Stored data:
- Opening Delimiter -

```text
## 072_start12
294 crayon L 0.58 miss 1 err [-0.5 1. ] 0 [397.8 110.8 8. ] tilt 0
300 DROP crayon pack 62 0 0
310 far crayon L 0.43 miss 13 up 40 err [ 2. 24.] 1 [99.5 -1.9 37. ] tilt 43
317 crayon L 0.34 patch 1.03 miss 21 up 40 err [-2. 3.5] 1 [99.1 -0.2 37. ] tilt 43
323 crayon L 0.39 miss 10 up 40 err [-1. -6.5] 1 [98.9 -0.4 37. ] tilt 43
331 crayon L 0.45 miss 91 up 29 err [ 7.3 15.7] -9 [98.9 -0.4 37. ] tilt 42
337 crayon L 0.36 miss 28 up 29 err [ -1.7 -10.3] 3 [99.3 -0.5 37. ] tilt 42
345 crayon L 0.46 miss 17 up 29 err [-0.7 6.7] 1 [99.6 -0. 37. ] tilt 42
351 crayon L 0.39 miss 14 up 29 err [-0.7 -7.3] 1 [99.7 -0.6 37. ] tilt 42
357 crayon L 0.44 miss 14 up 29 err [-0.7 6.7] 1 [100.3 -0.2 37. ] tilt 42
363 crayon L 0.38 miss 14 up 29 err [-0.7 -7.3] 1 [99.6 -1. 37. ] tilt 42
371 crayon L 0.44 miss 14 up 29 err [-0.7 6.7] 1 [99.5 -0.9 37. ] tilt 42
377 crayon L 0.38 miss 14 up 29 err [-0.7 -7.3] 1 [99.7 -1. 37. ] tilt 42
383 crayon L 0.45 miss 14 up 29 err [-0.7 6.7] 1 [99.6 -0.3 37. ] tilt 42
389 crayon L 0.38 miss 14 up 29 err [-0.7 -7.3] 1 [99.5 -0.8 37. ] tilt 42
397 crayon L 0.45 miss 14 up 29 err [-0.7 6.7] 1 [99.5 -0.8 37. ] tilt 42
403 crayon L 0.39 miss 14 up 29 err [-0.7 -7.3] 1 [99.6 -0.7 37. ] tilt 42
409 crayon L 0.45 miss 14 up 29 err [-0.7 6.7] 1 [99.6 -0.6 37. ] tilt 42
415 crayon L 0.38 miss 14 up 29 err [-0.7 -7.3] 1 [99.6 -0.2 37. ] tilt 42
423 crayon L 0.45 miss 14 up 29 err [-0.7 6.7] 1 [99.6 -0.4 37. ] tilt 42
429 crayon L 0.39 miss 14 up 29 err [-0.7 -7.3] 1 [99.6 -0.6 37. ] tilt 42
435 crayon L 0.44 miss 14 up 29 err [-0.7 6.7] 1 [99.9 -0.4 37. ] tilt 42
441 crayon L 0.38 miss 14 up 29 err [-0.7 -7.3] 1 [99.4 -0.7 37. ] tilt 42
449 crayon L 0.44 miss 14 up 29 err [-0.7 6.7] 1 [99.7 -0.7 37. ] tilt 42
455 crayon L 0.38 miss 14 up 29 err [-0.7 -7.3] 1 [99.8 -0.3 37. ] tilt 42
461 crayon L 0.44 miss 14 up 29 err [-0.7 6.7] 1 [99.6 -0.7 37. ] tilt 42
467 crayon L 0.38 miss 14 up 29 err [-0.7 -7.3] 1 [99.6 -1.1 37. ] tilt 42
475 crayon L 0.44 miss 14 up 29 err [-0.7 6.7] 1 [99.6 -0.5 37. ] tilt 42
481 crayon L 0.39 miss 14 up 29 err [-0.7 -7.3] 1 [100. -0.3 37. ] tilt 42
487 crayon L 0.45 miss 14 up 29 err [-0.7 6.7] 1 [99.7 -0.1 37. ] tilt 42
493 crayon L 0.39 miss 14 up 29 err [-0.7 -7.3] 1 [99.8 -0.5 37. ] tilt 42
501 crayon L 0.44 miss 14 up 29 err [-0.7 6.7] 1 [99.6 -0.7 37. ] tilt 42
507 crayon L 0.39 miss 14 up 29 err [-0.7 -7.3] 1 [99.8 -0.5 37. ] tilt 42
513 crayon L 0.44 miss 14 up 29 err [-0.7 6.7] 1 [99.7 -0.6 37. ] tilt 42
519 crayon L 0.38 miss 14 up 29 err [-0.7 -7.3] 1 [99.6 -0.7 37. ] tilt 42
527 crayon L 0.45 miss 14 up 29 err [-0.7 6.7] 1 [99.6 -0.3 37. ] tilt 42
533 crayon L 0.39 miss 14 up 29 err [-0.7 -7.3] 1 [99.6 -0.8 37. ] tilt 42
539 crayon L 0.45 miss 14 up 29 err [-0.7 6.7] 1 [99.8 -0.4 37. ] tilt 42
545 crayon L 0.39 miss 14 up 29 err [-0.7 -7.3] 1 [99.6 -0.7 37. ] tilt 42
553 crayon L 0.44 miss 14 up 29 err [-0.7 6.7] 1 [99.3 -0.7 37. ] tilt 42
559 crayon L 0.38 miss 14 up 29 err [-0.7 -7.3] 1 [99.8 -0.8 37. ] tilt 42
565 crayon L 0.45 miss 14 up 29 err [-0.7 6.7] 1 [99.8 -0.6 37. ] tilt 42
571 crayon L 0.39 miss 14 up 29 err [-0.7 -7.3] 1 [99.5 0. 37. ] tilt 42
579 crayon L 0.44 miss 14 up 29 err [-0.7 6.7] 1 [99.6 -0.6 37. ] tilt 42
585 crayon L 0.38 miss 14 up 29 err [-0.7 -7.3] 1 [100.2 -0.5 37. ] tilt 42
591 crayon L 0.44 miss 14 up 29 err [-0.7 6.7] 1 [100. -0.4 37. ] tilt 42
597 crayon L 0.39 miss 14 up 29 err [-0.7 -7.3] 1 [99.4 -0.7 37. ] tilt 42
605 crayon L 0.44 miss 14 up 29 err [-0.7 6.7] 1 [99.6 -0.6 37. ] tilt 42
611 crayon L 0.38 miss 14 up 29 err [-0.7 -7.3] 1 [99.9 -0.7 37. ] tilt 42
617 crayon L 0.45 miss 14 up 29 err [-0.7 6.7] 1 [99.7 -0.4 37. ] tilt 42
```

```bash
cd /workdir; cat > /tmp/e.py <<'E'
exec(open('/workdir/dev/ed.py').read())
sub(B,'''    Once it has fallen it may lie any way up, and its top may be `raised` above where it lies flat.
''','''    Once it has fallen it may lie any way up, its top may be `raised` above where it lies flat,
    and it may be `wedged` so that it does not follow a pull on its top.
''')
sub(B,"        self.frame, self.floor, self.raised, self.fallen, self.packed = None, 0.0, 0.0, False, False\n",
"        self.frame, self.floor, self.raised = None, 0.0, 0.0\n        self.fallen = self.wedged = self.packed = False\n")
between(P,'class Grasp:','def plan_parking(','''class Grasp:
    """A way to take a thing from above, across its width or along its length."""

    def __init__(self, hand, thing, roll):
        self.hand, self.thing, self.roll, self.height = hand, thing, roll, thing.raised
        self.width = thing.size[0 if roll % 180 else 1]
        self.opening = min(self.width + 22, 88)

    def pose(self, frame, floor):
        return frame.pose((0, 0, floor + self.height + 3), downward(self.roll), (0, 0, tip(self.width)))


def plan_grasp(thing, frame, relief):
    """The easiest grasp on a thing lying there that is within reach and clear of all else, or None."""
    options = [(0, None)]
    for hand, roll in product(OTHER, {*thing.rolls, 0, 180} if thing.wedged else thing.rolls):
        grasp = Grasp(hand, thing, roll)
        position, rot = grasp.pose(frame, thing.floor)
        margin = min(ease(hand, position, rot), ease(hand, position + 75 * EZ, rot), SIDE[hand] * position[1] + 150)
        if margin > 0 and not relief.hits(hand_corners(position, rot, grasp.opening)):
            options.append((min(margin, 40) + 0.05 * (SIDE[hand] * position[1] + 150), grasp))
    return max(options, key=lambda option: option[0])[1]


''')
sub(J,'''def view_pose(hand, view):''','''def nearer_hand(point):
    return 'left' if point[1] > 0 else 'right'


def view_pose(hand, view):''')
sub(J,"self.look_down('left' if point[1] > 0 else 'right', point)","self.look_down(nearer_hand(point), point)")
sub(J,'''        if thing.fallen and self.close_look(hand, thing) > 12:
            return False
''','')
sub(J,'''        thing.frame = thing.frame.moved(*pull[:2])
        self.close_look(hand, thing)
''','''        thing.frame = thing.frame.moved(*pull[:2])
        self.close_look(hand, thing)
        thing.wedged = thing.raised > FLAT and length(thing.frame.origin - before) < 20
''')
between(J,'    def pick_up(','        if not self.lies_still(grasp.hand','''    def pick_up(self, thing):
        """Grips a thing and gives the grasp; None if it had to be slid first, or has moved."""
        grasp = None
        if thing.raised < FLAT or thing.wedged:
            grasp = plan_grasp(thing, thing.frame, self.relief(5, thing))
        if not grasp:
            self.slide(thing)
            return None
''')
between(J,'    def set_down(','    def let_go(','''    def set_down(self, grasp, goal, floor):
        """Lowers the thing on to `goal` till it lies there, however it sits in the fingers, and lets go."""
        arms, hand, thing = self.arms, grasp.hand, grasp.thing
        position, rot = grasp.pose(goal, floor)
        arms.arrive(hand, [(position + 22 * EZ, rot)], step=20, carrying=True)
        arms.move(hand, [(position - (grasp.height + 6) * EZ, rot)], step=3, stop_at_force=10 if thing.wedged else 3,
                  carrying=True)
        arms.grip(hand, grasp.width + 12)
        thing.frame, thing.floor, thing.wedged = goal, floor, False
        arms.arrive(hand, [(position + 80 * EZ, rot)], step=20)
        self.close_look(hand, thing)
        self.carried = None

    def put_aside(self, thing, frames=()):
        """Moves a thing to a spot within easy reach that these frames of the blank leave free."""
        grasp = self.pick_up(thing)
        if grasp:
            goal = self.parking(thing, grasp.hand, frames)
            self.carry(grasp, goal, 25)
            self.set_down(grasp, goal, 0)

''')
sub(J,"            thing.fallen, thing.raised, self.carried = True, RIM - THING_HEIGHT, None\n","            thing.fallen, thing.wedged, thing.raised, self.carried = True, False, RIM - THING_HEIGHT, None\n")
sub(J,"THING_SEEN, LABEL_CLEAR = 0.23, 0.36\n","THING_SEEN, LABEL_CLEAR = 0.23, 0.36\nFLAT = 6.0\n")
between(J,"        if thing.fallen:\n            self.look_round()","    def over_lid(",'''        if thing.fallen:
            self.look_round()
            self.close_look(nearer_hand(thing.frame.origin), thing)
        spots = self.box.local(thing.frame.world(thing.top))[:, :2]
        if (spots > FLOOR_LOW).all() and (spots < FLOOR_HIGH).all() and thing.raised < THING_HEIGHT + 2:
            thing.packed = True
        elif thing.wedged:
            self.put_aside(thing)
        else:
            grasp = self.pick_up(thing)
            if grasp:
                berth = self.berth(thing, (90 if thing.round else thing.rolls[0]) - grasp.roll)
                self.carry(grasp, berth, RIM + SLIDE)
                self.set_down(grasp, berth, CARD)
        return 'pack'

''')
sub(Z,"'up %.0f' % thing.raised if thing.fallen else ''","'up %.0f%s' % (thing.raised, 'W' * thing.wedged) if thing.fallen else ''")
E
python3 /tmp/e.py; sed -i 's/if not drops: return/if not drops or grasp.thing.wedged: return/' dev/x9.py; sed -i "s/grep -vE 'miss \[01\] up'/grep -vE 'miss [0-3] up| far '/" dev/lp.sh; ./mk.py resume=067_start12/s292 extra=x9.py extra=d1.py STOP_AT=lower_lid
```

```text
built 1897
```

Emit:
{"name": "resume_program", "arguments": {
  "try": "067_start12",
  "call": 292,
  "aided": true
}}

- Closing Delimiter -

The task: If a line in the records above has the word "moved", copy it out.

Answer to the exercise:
sub(J,'''        thing.frame = thing.frame.moved(*pull[:2])
''','''        thing.frame = thing.frame.moved(*pull[:2])
        """Grips a thing and gives the grasp; None if it had to be slid first, or has moved."""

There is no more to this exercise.